Um estudo conduzido pelo Instituto D’Or de Pesquisa e Ensino (Idor) revelou que alterações moleculares podem ter causado sintomas neurológicos em pacientes acometidos pela Covid-19. A pesquisa analisou dados de 35 pacientes com Covid, de 26 a 87 anos de idade, internados em 11 hospitais da Rede D’Or São Luiz, no Rio de Janeiro, entre abril e novembro de 2020, com quadros que variavam de moderados a graves. O estudo foi publicado na revista Brain, Behavior, & Immunity – Health.
Os pacientes com doença leve eram mais jovens e tinham menos comorbidades, como doenças cardiovasculares e diabetes. Apenas uma pessoa não precisou de internação em UTI. Os homens apresentaram um risco 5,5 vezes maior de desenvolver doença grave.
Os pesquisadores coletaram informações dos prontuários médicos, incluindo exames de imagem, como ressonância magnética e tomografia, exames de sangue e análise do líquido cefalorraquidiano (LCR). Dez amostras de LCR de pacientes não infectados serviram como grupo controle. O LCR, um fluido incolor que envolve o cérebro e a medula espinhal, fornece informações para detectar diferentes patologias no sistema nervoso central.
De acordo com a radiologista e neurocientista Fernanda Tovar-Moll, presidente do Idor e coordenadora do estudo, 85,7% dos pacientes apresentaram sintomas neurológicos ao dar entrada no hospital, embora muitos não tivessem acometimento pulmonar significativo. Exames de imagem mostraram que 28,6% dos pacientes tinham alterações cerebrais associadas à Covid, como lesões desmielinizantes, encefalite e AVC. Outros 34,3% apresentaram sinais de hipertensão intracraniana.
Exames de sangue indicaram que 66% dos pacientes tinham sinais de uma resposta inflamatória grave. Análises proteômicas do LCR revelaram 116 proteínas significativamente desreguladas, relacionadas ao sistema imunológico e processos metabólicos.
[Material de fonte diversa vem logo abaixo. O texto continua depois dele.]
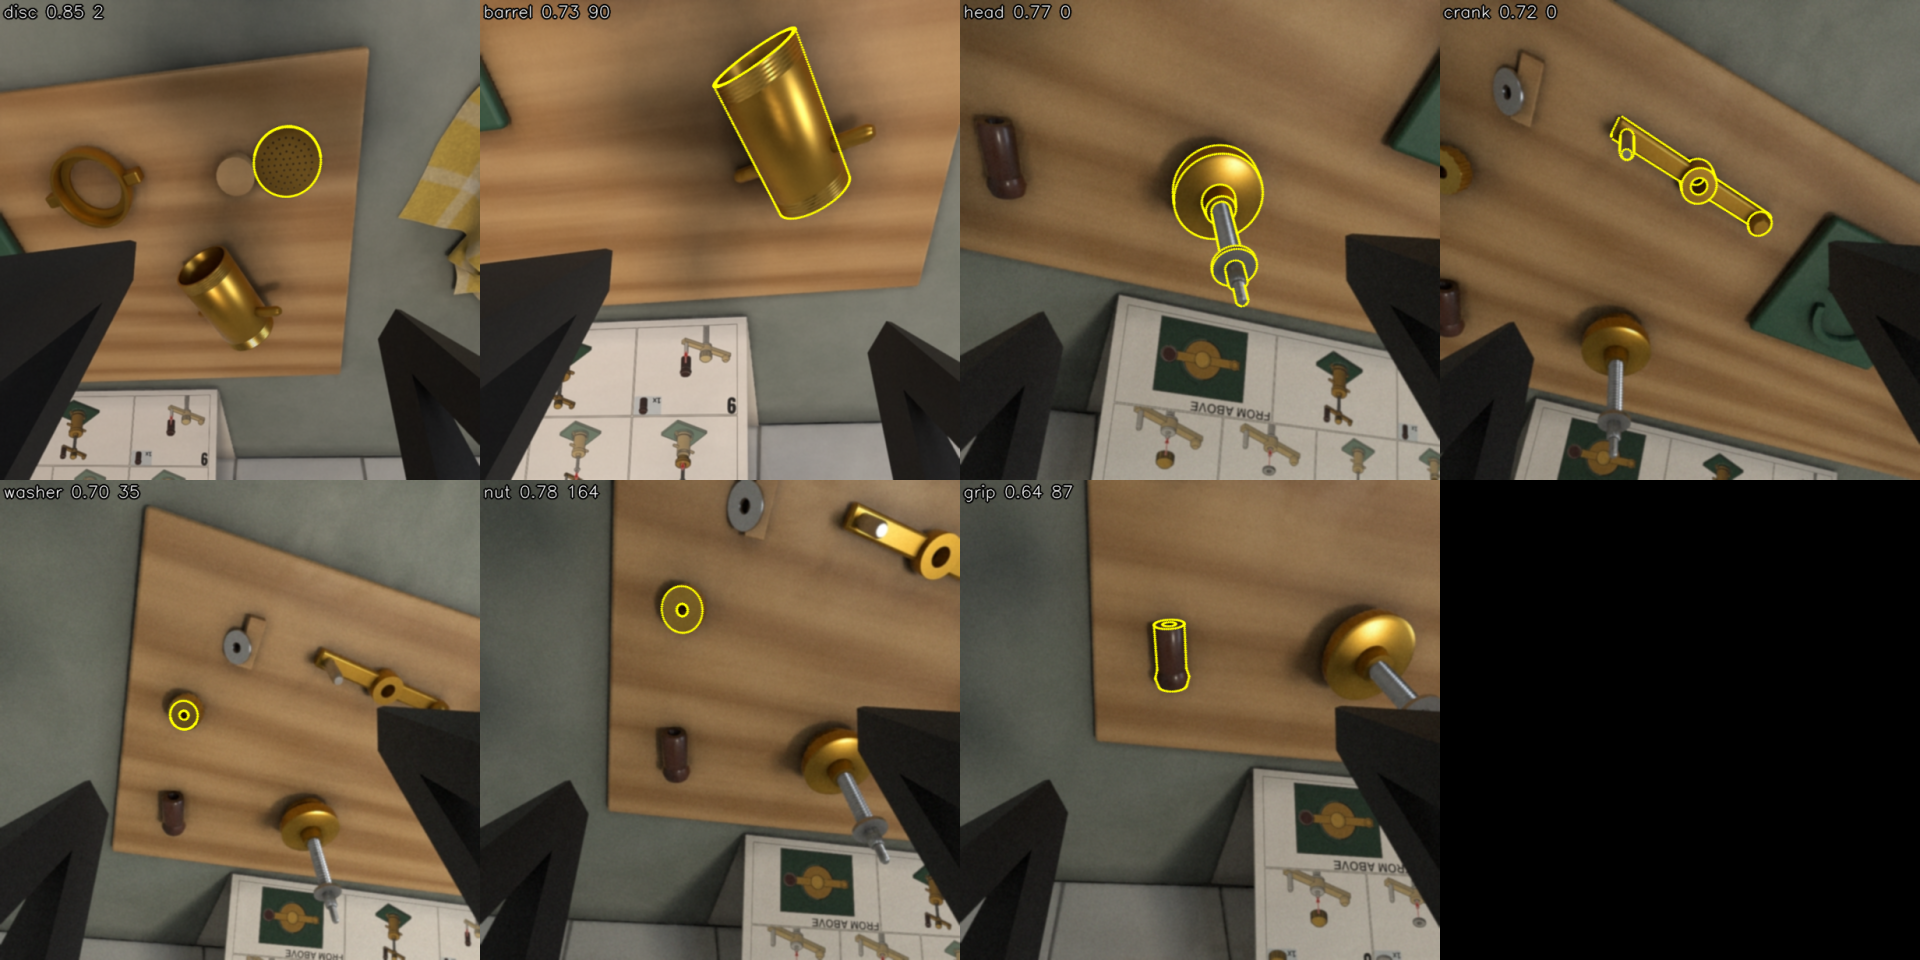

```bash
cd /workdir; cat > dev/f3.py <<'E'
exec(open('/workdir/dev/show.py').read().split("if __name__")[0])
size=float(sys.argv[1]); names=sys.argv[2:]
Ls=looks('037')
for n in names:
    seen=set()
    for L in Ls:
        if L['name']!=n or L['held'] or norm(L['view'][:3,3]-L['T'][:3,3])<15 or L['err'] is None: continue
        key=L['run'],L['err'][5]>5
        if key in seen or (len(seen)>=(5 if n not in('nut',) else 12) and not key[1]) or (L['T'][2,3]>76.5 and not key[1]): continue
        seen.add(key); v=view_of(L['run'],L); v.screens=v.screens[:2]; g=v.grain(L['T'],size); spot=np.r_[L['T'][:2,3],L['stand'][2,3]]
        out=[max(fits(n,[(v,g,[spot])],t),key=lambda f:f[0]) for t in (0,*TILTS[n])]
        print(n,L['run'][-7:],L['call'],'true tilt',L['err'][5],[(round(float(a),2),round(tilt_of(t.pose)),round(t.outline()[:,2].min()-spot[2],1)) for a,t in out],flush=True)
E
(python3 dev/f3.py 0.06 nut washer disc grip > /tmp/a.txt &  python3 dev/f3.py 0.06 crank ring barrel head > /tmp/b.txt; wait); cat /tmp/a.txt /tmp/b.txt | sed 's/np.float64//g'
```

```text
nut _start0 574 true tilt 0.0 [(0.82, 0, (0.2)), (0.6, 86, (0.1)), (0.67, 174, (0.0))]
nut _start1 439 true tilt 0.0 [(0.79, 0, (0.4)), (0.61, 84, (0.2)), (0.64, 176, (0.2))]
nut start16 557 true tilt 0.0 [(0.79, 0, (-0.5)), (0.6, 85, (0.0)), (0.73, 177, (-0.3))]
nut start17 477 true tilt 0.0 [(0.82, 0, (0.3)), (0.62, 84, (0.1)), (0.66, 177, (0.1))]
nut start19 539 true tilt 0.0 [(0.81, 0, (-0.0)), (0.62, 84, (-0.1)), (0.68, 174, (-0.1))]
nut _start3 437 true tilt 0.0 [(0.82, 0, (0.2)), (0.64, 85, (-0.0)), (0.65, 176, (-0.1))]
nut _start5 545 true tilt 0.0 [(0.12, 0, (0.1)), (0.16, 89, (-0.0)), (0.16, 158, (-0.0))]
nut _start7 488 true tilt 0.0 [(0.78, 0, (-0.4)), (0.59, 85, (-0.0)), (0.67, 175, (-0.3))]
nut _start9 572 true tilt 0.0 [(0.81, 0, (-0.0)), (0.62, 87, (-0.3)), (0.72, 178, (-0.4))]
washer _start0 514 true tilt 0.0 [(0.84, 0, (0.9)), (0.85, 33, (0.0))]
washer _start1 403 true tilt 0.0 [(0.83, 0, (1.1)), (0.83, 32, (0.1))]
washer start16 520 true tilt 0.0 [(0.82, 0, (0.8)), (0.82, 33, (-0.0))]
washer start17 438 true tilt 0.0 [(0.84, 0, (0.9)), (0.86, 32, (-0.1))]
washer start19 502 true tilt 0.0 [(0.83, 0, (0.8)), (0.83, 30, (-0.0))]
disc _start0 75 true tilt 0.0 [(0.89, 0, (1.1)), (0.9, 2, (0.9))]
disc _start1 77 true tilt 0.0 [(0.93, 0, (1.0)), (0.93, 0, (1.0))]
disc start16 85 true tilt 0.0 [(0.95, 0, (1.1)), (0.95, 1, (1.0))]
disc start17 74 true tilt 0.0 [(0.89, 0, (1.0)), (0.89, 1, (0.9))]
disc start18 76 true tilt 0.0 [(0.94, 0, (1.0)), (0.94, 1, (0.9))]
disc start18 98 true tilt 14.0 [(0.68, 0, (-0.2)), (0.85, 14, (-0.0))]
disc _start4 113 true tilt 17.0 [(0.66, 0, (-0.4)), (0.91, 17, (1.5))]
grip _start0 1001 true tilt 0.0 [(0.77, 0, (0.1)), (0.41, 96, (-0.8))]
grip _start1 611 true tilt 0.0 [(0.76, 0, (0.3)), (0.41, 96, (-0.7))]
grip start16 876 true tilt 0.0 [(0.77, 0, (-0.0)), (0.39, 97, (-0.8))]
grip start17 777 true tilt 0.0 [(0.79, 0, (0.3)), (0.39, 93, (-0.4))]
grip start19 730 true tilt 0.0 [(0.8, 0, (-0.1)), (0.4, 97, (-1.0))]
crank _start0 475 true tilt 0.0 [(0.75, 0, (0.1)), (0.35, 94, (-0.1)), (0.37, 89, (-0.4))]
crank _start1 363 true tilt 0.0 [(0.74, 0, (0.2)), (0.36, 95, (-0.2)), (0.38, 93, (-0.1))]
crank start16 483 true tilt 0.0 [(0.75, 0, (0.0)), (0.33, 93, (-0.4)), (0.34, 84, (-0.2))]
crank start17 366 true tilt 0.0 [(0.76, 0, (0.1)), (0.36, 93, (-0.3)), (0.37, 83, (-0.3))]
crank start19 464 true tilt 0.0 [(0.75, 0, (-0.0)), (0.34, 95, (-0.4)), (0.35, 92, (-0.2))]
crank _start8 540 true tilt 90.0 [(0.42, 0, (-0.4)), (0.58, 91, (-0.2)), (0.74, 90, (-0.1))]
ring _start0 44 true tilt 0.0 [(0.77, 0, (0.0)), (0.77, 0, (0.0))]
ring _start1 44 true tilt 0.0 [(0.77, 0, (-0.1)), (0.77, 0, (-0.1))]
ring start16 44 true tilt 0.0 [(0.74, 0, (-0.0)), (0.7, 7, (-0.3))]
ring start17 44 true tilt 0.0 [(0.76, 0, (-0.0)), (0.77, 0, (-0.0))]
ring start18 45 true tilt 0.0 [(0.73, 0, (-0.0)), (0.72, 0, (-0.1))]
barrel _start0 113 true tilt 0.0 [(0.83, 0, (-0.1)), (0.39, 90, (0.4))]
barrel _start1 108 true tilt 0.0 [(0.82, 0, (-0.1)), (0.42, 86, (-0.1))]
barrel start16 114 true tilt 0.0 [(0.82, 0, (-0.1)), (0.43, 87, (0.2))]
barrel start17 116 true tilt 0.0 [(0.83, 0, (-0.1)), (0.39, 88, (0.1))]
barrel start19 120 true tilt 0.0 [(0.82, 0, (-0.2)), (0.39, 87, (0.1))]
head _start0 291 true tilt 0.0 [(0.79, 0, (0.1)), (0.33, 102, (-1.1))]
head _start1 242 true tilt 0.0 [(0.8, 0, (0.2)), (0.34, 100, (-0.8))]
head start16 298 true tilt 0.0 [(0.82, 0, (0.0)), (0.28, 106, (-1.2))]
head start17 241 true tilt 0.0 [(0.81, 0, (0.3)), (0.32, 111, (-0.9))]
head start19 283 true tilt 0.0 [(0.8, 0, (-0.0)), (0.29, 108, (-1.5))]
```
Tovar-Moll explica que essas manifestações neurológicas podem resultar de AVC, encefalite ou cefaleia grave, e que a inflamação pode ser um gatilho para alterações cognitivas de longo prazo.
Os pacientes com manifestações neurológicas importantes apresentavam características inflamatórias, com elevação de biomarcadores como as citocinas IL-6 e TNF-α, associadas à gravidade da doença e às alterações observadas nos exames de imagem. Esses biomarcadores estavam presentes no sangue e no líquor dos pacientes, ligando a inflamação à neurodegeneração.
A primeira autora do estudo, Fernanda Aragão, destaca que a pesquisa é uma das primeiras a conectar exames de imagem e sintomas neurológicos com biomarcadores neuroinflamatórios, refletindo a gravidade da doença aguda. A identificação desses marcadores pode contribuir para o desenvolvimento de terapias para tratar tanto a infecção aguda da Covid quanto os efeitos persistentes da Covid longa.
O estudo terá continuidade para entender a duração e reversibilidade dessas alterações, além de identificar pacientes propensos a sintomas prolongados. A neurocientista Tovar-Moll também ressalta que pacientes com Covid leve podem desenvolver alterações neurológicas a longo prazo, motivando um novo projeto para avaliação longitudinal desses casos.
Essa pesquisa pioneira do Idor destaca a complexidade dos efeitos neurológicos da Covid-19, mostrando que a doença pode causar sérias complicações no sistema nervoso central, mesmo em pacientes sem sintomas pulmonares graves. A continuação dos estudos é essencial para compreender melhor esses mecanismos e desenvolver tratamentos eficazes para os afetados pela doença.